What this looks like in practice
In a DAO or network state, this framework might look like:
- Software-enforced rules for binary outcomes: budget thresholds, eligibility criteria, term limits. Defined once, applied consistently, auditable by anyone.
- AI-assisted pattern matching for ambiguous disputes: surfacing precedent, flagging outliers, giving decision-makers a data-informed anchor rather than leaving them alone with their biases.
- Governance dashboards that show not just what was decided, but why, mapped against the community's own agreed criteria and comparable past decisions.
Some of this is already being tested. Kleros runs community-based dispute resolution for blockchain conflicts under transparent, auditable rules, with jurors held accountable by tokenised incentives rather than institutional authority.
The humans remain in charge of values, goals, and final appeals. The software and AI handle the parts where human judgement has historically been least reliable.
Why this matters beyond governance
If we can build systems where power is decentralised, rules are transparent, and the scope for corrupting a decision is structurally reduced, we lower the prize that attracts bad actors in the first place. A monopoly on power becomes less valuable when the rules are harder to bend.
This is not a utopia, and AI is not a magic neutraliser. It has its own biases, its own owners, and its own failure modes.
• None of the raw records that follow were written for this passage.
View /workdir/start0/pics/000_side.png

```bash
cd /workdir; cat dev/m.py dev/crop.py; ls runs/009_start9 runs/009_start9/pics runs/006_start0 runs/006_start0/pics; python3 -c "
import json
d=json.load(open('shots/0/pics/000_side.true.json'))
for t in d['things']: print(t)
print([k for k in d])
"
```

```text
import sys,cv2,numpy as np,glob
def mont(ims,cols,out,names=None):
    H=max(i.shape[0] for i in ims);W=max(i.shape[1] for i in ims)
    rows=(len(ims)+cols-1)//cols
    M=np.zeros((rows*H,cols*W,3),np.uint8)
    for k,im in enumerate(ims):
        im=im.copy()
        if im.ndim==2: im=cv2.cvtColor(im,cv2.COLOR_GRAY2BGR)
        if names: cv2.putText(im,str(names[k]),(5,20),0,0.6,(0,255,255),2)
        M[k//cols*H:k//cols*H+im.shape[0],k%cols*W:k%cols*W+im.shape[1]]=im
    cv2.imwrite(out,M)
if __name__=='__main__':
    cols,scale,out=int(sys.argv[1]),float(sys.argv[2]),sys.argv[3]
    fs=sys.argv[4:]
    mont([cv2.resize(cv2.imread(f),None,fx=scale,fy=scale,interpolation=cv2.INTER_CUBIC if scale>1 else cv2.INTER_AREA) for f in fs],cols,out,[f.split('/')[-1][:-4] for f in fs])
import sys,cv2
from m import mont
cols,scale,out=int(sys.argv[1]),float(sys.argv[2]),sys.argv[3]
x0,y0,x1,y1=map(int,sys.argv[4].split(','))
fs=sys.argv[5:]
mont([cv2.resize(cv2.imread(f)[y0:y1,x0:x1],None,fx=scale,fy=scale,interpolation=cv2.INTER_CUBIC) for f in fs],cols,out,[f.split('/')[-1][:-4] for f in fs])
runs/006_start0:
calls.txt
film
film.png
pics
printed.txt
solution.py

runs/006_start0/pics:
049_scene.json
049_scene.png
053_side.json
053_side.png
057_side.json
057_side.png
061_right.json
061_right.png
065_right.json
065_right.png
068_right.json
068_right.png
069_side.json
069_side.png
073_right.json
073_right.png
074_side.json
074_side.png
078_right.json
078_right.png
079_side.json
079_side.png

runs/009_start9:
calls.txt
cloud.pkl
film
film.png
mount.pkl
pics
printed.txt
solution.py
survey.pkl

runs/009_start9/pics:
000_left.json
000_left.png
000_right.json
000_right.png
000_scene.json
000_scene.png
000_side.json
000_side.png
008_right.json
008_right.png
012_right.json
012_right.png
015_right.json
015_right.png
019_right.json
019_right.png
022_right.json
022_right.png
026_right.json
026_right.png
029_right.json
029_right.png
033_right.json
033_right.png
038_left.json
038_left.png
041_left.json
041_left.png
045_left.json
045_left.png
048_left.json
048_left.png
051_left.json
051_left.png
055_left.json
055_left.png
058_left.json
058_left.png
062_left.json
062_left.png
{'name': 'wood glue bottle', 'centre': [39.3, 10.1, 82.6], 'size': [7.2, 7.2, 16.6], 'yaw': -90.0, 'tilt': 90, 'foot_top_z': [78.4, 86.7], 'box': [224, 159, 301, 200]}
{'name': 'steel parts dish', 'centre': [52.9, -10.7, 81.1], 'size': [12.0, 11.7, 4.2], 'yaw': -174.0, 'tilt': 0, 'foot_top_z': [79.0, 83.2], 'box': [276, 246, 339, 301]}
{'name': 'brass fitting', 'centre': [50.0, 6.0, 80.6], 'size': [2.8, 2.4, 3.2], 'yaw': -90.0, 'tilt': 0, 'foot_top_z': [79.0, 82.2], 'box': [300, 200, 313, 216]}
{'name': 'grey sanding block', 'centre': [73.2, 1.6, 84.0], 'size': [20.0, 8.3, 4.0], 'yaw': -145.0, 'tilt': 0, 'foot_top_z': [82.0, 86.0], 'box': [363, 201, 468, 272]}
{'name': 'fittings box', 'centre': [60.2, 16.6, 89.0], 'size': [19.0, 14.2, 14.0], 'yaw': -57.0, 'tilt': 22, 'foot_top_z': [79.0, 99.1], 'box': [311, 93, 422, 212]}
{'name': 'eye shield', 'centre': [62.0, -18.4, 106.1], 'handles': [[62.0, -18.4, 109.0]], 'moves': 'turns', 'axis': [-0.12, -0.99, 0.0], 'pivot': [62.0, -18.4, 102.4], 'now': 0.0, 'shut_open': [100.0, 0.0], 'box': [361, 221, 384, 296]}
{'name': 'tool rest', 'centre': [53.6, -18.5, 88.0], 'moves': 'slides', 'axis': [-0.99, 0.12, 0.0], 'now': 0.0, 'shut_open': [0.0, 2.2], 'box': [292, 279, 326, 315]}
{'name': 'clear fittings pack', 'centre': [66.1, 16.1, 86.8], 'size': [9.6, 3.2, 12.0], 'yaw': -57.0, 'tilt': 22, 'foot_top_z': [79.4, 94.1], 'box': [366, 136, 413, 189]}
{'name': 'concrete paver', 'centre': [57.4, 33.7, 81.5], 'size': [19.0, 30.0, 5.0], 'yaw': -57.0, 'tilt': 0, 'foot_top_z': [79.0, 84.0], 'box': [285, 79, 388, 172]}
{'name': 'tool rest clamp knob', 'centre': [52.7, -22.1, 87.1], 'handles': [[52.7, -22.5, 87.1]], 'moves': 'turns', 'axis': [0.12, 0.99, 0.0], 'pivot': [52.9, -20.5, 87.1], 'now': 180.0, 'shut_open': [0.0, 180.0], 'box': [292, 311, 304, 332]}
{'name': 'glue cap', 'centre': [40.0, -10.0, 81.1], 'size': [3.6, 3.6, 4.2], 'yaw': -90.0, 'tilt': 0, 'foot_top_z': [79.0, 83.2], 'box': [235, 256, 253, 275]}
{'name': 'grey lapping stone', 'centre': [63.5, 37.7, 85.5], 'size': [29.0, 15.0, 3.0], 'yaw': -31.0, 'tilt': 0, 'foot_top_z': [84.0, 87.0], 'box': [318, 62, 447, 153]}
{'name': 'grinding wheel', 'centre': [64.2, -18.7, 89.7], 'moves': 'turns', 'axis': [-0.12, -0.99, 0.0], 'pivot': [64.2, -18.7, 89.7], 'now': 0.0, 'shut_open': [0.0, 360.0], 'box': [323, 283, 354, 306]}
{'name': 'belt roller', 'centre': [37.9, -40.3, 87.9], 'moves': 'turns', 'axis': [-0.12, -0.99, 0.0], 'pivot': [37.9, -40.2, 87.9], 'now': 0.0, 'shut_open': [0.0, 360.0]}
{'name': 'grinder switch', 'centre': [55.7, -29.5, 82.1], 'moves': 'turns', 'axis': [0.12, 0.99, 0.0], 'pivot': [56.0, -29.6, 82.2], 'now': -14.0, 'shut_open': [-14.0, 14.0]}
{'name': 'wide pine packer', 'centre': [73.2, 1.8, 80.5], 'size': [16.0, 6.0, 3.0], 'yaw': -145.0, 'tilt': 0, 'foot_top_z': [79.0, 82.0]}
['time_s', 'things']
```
But used narrowly, within clear boundaries, with auditable inputs and human oversight, it offers something we have never quite had before: a way to make certain kinds of corruption expensive and visible rather than cheap and invisible.
We do not need perfect AI. We need good enough AI, applied precisely, in the right places.
In the next post I want to look at the practical transition: how we might share the productivity gains from AI, different models of ownership, and what role tools like Bitcoin could play in building more sovereign, voluntary communities.
Until then, the question I keep returning to is this: if we can design systems that make corruption structurally harder, why have we so rarely chosen to build them that way?